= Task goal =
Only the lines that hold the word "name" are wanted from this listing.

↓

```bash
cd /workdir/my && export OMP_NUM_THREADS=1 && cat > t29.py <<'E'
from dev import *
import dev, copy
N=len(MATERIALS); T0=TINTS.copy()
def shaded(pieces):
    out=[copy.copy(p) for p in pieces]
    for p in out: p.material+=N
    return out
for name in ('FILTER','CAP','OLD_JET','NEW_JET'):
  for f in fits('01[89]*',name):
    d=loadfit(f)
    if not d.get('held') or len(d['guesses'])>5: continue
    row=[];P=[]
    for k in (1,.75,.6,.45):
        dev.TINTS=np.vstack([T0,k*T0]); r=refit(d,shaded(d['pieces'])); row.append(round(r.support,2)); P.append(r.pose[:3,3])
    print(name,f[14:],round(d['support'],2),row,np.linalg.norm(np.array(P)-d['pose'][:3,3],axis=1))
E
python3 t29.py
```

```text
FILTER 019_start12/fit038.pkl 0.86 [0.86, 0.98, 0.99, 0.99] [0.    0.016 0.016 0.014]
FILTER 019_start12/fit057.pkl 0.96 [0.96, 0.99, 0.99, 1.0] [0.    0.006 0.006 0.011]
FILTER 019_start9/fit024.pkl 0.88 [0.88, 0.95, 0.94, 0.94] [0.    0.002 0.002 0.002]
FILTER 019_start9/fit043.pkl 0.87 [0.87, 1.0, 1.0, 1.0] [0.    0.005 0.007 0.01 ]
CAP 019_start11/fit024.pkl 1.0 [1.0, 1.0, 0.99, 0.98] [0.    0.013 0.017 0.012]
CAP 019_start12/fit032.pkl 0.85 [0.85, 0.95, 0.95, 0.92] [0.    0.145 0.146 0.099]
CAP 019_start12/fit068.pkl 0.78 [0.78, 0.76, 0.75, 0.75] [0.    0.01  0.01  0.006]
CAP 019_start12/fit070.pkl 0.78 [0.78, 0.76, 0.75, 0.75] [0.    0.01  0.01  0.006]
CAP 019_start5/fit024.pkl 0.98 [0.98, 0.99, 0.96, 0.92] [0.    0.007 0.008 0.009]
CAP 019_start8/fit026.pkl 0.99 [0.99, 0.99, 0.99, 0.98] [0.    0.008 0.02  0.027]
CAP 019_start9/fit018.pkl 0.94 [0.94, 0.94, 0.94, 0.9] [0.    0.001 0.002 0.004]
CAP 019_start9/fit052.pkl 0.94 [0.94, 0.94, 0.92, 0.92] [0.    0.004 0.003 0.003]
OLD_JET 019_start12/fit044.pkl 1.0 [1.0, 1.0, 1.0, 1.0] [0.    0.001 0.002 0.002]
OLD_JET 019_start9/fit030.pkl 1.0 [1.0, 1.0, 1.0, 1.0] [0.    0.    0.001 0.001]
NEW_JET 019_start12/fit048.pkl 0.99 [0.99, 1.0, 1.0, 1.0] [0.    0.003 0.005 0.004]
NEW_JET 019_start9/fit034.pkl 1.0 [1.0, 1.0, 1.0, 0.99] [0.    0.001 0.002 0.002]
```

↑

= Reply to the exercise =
for name in ('FILTER','CAP','OLD_JET','NEW_JET'):
  for f in fits('01[89]*',name):
    print(name,f[14:],round(d['support'],2),row,np.linalg.norm(np.array(P)-d['pose'][:3,3],axis=1))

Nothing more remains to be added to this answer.